V.A / PHOTO MUSIK2
● アルバムという単位の魅力。北海道のテクノレーベルの第二弾アルバムから感じる。
「アルバム」という単位を考えるには、MP3のデーターよりCDやレコードといった現物のほうが考えやすい。でも、それは直さないといけないと思っている。音楽をデーターのみで持つ。その思想は受け入れないといけない状況になっていると、最近チラチラと感じる。
北海道を拠点に15年以上のキャリアを重ねるテクノ・ユニットYAMAOKAが昨年よりスタートしたレーベルYAMAOKA DISCSの第二弾コンピレーションアルバム(CD−R)がリリースされた。
第一弾コンピレーションは本サイトでも紹介しています。
本作のまず構成から着目してみると、前作は2組のアーティストで全6曲という内容になっており、レコードにおけるA面、B面のような対比の魅力を感じた。コントラストと言い換えてもいいかもしれない。
本作では収録アーティストは5組と増えた。しかし、曲数は全7曲という控えめな数字になっている。アーティストが増えたにも関わらず、この控えめな曲数は僕は嬉しい。この曲数に落ち着いた実情はわからないが、増やそうと思えばもっと曲数は増やす事は可能だったのではないかと思う。しかし、ここはあえて押さえたのではないだろうか。その結果、1曲違いという前作とほぼ同じフォーマットの中で、まったく新しい世界を提示するコンピレーションになっていると思う。
アルバムというのはアルバムであるから(当たり前だ!)ひとつひとつの曲の内容はもちろんだけど曲の並び方(構成)というのを考えながら作品とした全体を感じていくのは楽しい。
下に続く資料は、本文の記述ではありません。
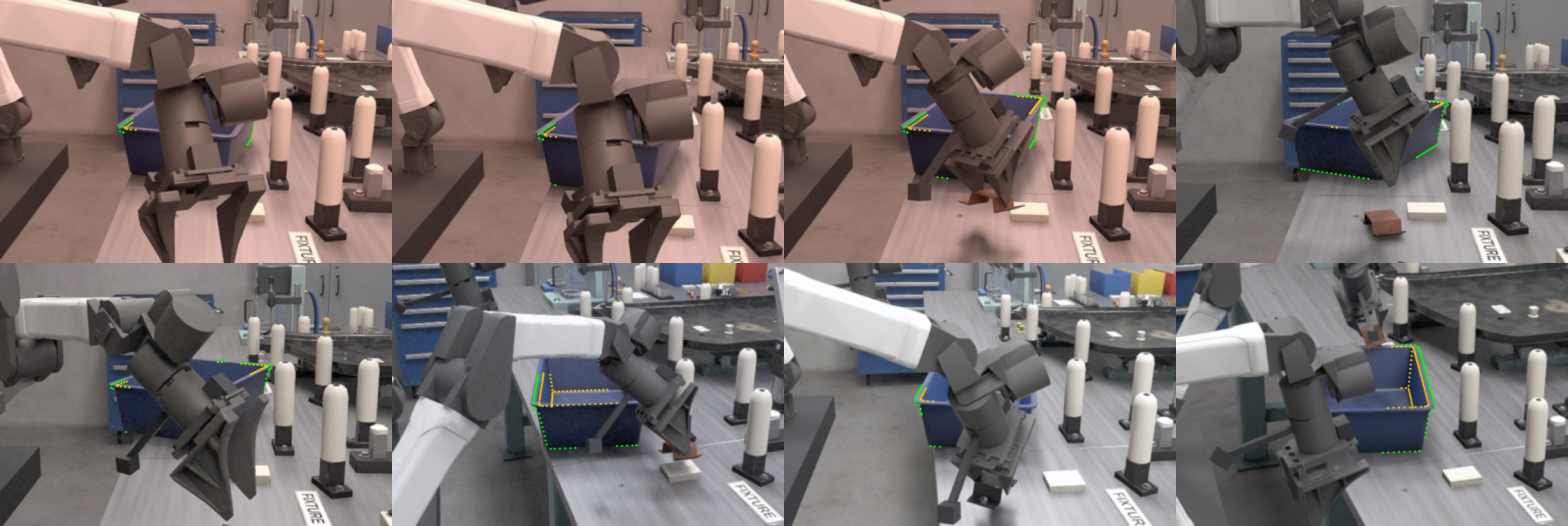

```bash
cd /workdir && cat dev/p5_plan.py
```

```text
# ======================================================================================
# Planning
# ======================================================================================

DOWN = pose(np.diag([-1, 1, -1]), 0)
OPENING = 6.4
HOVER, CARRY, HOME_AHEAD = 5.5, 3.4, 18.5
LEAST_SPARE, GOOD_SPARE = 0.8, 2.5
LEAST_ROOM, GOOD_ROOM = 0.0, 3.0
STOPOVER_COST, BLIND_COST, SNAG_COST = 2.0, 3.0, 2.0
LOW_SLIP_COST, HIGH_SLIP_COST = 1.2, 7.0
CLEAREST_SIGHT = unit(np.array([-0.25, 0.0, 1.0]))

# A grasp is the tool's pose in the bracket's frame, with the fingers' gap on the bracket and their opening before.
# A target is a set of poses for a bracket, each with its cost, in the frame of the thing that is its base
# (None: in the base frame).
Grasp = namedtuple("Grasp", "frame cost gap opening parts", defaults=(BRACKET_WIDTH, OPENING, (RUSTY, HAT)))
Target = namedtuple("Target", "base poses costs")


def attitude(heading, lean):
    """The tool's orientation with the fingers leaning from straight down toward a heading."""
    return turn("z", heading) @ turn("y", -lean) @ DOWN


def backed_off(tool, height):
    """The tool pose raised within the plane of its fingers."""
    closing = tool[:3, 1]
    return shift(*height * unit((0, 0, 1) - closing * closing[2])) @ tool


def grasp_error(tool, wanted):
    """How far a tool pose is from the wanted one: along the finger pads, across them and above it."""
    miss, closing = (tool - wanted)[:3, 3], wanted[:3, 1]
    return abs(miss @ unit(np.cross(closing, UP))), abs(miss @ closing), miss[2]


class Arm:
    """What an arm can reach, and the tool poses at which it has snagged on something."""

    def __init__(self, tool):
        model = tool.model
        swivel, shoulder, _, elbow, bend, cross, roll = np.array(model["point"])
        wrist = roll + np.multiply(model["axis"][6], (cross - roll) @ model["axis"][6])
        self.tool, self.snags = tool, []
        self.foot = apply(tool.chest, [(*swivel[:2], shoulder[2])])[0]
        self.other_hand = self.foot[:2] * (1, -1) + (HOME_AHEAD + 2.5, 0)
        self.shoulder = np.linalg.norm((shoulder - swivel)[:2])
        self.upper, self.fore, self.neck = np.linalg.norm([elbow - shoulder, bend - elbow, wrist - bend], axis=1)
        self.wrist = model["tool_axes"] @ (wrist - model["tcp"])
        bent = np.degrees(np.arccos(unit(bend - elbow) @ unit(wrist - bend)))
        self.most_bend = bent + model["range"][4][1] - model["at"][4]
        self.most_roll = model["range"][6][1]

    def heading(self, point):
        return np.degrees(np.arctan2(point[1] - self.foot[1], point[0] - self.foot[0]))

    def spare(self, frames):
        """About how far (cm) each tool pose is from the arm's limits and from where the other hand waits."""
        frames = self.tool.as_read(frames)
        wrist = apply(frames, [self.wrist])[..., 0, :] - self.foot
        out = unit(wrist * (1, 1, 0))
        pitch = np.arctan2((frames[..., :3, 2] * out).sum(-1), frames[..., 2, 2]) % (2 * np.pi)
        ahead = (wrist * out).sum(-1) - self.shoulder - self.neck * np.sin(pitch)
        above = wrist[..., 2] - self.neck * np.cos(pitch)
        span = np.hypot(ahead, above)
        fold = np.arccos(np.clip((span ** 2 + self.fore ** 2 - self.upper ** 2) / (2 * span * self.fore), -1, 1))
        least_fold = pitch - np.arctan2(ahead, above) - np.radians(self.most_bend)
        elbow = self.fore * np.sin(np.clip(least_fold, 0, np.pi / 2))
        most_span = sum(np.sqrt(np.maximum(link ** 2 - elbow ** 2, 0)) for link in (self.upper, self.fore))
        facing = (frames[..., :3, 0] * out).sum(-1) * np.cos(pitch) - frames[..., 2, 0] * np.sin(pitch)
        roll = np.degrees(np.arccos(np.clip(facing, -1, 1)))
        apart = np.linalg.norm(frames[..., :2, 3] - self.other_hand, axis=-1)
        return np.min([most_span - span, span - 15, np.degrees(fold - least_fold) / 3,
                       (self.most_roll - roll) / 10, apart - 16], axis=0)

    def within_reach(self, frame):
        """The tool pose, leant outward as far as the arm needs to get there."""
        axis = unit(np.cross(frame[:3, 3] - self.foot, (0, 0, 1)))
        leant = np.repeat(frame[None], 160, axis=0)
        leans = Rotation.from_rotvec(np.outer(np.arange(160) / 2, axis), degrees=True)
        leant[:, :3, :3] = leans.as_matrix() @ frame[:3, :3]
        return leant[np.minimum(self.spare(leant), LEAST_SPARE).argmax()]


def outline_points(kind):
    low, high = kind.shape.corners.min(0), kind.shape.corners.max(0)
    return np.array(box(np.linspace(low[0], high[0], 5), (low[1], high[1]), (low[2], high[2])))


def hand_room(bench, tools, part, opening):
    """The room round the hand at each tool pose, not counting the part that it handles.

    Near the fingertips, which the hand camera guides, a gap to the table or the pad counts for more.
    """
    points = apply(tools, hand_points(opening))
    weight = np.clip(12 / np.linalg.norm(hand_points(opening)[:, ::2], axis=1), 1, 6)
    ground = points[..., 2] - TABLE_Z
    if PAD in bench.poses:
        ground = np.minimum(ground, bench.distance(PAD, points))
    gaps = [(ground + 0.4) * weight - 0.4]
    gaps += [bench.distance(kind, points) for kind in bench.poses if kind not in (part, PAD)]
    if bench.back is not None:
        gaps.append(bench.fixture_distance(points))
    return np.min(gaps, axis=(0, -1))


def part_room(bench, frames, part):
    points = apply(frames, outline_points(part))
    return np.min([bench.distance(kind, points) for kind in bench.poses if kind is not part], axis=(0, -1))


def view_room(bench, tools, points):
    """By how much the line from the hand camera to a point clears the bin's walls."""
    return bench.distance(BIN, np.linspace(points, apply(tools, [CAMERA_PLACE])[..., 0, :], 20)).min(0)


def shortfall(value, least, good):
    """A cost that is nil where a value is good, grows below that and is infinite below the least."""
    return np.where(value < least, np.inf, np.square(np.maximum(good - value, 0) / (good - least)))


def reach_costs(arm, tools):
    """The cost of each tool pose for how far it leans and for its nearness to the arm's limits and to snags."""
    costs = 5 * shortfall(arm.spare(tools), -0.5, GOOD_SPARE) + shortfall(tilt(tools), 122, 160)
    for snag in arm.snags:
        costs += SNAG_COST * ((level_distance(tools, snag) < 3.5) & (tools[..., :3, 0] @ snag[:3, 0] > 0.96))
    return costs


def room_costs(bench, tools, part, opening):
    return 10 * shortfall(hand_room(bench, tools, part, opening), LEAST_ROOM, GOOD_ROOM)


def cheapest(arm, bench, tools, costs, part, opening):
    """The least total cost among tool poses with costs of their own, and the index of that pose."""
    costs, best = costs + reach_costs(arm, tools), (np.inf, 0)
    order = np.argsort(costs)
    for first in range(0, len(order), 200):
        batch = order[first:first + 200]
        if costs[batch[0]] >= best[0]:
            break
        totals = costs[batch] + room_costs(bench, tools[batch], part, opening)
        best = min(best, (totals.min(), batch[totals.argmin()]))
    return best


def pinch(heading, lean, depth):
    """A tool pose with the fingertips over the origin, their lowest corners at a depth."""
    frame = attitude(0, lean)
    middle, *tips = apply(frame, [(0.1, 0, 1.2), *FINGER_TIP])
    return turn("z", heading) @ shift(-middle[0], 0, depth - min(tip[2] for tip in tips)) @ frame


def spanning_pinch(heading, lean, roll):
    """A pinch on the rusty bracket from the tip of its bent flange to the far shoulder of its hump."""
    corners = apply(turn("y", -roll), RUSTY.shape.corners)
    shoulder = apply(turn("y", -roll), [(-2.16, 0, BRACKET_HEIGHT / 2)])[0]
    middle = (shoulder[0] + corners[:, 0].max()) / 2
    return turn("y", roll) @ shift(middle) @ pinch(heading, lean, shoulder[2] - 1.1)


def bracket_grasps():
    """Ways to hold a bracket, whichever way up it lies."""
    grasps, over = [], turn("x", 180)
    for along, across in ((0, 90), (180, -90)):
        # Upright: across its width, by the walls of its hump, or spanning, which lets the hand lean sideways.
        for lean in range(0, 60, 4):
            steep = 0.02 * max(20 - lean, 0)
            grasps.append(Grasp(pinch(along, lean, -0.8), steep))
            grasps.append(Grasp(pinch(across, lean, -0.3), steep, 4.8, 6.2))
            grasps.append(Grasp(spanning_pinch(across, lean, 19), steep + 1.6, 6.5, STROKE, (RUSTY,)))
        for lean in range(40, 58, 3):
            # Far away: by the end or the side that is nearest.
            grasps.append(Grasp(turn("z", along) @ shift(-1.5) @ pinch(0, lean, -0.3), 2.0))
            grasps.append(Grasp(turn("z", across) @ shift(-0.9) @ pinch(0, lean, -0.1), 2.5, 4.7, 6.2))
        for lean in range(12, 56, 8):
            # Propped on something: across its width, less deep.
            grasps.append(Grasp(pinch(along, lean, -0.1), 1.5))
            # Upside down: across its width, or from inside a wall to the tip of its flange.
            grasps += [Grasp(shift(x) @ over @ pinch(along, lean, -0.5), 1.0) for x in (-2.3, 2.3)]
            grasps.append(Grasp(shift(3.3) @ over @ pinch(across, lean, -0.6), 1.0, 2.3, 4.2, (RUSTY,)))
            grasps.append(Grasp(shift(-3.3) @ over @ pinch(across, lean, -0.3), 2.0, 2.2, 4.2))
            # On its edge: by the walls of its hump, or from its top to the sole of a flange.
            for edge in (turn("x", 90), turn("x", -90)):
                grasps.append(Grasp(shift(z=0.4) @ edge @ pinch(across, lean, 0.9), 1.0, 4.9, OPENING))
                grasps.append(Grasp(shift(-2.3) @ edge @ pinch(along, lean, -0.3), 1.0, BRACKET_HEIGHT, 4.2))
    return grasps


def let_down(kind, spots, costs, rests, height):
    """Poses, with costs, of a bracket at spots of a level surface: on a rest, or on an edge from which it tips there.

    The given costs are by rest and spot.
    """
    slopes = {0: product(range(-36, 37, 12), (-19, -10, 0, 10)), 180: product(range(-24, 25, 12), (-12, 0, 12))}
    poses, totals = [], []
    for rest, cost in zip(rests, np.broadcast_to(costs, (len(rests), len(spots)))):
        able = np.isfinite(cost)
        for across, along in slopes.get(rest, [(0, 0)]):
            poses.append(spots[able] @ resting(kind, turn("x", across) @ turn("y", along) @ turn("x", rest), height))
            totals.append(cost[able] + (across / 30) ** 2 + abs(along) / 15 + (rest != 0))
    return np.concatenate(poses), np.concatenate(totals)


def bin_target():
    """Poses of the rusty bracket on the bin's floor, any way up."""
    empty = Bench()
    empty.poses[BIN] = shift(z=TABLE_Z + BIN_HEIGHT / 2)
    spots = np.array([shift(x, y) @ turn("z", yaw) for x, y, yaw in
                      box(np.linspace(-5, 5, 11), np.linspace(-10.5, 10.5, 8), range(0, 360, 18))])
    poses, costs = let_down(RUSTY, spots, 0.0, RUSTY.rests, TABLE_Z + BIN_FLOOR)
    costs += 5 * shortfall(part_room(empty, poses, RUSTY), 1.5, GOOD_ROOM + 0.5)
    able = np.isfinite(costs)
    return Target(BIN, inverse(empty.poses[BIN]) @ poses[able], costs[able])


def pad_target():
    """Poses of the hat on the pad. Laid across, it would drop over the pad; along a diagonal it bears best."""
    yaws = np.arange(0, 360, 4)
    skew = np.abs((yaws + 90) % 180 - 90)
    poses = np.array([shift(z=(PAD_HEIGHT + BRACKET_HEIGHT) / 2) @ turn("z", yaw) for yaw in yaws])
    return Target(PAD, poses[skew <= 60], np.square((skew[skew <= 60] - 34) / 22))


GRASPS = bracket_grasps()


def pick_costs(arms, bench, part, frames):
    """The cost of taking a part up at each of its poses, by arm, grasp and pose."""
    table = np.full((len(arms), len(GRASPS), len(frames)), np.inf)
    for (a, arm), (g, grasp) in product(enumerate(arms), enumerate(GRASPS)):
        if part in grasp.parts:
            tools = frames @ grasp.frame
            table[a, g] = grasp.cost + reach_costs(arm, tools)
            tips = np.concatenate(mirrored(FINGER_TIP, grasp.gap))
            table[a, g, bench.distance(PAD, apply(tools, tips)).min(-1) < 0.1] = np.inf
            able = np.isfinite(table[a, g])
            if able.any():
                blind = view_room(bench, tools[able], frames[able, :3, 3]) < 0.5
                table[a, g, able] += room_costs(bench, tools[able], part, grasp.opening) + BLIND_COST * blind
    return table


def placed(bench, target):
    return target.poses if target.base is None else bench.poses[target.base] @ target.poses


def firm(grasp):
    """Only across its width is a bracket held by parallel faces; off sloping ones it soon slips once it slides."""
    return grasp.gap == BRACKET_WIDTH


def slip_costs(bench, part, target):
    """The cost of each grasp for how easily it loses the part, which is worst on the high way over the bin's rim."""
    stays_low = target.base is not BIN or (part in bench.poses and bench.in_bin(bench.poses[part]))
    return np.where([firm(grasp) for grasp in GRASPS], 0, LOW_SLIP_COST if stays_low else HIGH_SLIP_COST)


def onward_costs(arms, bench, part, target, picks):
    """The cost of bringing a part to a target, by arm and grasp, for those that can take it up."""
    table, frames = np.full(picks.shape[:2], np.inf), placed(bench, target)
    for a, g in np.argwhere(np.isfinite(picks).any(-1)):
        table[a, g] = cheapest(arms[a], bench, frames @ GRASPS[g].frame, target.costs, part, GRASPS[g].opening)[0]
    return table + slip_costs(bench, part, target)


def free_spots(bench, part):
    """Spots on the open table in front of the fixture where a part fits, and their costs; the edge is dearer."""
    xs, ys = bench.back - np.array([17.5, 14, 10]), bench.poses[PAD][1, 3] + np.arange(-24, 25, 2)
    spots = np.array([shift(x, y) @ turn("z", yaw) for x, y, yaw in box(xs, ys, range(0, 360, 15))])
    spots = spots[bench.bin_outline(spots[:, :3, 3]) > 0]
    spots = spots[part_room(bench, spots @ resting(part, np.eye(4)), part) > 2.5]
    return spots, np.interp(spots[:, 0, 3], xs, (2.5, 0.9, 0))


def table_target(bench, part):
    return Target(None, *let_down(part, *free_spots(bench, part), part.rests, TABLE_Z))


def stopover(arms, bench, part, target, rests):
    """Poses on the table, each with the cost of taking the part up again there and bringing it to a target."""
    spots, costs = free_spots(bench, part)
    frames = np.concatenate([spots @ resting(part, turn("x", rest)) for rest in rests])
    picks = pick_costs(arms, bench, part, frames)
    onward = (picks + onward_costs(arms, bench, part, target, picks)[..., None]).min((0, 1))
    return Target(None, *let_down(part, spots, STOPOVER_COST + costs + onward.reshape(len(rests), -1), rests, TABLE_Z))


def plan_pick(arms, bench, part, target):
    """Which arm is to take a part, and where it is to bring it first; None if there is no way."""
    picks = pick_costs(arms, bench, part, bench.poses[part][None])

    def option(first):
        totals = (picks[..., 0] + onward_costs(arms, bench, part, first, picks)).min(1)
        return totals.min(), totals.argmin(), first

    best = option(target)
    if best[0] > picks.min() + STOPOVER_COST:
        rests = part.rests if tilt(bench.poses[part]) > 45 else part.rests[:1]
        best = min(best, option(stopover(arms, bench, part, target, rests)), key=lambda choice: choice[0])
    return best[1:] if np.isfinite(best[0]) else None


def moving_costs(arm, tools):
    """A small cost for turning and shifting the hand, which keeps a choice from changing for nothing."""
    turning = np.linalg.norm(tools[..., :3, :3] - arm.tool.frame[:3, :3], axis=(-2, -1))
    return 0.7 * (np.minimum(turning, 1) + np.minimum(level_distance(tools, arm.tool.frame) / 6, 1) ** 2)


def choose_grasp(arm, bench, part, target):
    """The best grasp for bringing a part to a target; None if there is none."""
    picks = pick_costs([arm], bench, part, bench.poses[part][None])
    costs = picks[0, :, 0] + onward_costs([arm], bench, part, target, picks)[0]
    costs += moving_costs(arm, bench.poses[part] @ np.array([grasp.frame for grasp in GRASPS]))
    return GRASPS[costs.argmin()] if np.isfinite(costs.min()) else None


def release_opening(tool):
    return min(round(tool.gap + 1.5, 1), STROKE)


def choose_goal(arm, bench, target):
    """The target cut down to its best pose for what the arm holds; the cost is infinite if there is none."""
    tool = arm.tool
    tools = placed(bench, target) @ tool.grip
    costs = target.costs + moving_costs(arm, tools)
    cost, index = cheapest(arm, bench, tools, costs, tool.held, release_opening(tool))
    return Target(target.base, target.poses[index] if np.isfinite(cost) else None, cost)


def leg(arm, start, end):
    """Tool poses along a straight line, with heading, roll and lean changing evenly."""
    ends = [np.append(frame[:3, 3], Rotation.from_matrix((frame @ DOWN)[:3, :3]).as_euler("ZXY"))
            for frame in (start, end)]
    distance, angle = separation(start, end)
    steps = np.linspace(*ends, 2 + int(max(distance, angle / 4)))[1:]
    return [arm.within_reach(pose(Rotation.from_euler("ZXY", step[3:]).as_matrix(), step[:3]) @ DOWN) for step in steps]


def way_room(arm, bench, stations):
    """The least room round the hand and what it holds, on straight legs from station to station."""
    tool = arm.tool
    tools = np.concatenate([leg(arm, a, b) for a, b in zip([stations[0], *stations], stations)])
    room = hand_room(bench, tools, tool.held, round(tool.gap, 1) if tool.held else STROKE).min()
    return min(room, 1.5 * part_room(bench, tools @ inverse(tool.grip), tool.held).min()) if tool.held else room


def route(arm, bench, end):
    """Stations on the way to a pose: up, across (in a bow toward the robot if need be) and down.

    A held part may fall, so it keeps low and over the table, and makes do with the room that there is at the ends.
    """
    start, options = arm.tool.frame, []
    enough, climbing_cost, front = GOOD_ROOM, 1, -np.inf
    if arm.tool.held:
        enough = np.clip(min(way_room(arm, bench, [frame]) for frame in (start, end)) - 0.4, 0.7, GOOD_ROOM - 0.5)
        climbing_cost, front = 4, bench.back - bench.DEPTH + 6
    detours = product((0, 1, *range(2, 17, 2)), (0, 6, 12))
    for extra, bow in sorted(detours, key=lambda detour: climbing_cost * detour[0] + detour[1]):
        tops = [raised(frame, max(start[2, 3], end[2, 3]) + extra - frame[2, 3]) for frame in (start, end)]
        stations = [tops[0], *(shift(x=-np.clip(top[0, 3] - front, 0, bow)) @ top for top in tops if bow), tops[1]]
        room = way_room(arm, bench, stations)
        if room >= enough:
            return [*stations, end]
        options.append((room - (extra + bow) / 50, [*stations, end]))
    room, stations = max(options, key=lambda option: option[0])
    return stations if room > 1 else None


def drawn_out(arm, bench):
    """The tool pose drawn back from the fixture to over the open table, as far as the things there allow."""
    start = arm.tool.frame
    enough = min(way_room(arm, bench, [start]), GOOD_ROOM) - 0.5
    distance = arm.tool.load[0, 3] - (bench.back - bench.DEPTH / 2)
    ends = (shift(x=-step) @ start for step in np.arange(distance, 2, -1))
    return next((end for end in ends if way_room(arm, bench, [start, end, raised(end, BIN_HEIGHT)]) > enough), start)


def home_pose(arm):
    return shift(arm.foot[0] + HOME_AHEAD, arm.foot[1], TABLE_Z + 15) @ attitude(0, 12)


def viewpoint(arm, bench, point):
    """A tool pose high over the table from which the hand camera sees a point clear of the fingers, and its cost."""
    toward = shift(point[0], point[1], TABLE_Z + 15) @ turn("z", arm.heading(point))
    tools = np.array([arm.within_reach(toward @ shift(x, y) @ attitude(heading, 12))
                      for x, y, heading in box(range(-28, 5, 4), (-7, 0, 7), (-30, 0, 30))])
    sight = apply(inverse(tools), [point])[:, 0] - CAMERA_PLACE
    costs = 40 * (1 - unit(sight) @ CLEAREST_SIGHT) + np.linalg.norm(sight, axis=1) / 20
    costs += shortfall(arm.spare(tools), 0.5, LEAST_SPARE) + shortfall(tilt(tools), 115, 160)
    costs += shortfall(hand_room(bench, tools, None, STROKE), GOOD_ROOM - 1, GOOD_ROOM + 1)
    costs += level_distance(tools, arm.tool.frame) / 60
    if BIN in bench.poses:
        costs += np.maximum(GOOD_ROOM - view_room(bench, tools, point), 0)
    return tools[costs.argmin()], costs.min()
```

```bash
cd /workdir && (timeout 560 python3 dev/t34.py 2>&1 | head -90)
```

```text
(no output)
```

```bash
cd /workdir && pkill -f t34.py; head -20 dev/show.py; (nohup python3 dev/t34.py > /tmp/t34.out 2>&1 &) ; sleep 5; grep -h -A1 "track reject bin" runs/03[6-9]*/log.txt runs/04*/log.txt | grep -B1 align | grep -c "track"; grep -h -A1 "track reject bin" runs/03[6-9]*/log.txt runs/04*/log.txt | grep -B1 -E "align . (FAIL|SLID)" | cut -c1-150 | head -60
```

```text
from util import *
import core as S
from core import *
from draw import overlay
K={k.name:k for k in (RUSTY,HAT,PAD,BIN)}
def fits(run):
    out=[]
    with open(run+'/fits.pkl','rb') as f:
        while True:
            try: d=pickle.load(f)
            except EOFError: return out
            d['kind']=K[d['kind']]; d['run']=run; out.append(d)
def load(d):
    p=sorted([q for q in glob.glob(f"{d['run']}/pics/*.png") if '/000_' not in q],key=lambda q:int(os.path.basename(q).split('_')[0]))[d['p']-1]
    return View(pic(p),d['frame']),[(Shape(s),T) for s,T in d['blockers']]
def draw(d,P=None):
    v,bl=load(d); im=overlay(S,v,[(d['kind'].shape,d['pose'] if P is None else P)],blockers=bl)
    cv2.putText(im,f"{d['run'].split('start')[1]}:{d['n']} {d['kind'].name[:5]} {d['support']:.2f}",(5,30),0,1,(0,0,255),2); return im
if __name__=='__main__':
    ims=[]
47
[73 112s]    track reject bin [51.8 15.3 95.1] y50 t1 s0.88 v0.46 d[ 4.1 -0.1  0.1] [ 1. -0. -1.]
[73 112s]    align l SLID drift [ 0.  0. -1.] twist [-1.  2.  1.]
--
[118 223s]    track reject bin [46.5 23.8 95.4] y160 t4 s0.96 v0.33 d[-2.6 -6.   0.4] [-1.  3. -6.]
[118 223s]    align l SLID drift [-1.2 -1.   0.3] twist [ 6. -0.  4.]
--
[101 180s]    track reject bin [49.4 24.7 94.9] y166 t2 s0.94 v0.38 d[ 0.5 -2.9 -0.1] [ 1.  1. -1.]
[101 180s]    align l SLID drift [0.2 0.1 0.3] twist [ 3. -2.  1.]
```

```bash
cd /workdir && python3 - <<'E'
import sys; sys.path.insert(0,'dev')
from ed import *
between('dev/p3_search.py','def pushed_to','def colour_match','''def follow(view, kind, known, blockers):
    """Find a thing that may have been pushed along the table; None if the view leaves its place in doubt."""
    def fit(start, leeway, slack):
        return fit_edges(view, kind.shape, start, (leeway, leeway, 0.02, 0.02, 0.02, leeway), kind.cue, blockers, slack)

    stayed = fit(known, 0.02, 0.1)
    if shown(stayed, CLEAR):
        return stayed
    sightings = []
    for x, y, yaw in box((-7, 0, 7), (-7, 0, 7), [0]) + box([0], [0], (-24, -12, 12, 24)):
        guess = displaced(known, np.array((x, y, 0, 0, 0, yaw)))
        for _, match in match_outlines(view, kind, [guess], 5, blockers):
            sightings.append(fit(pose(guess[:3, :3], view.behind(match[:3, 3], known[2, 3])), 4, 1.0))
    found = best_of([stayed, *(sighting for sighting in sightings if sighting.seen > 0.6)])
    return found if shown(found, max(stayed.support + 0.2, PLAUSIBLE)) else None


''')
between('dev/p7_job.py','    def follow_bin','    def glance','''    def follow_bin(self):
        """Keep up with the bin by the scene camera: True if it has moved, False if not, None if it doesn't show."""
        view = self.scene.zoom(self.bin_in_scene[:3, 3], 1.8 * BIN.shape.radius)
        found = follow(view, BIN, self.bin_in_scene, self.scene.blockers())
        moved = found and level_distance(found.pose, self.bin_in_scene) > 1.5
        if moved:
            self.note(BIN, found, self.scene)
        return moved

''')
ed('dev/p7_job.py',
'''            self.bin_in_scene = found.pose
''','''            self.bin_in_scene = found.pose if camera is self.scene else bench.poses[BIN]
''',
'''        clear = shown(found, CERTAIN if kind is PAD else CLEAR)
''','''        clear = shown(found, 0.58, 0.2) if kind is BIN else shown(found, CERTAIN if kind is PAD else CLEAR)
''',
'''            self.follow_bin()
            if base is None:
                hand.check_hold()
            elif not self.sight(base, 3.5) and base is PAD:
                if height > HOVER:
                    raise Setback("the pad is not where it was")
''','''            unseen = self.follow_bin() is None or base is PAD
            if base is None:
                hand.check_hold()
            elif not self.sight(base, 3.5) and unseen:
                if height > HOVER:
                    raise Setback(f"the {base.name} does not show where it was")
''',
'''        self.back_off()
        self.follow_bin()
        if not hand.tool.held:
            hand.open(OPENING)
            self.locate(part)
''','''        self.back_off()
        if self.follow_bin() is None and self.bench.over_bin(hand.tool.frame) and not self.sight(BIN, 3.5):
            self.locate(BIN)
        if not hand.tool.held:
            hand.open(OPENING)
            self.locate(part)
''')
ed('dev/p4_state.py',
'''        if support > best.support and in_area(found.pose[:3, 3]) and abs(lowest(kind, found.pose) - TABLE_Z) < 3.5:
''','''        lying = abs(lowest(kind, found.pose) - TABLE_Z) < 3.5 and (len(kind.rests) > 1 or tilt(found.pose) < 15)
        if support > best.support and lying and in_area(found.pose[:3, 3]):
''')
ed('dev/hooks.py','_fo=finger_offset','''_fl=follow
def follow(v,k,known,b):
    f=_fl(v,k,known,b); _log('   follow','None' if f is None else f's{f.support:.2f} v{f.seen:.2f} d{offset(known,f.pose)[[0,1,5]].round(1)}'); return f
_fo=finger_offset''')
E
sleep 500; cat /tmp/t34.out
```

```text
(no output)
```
具体的には1曲目の静粛だけど、緊張感のあるエレクトロニクスサウンドから、2曲目からリズムへの予兆はあり、3曲目より本レーベルオーナーの明確なリズムを感じさせるトラックとなる。その流れは4曲目のダブにつながっていく。本作のリズムをもっとも楽しめる部分だ。5〜7曲目から、サウンドは再び内向的にシフトしていき7曲目の再び静粛な「終わり」を感じさせるトラックでピリオドが打たれる。全40分ほどの音世界は、この「並び方」自体も作品も魅力だと思うので、そういった部分も楽しんでいただければと思う。
Text & Photo by Shinichi Ishikawa(NUEMRO DEUX)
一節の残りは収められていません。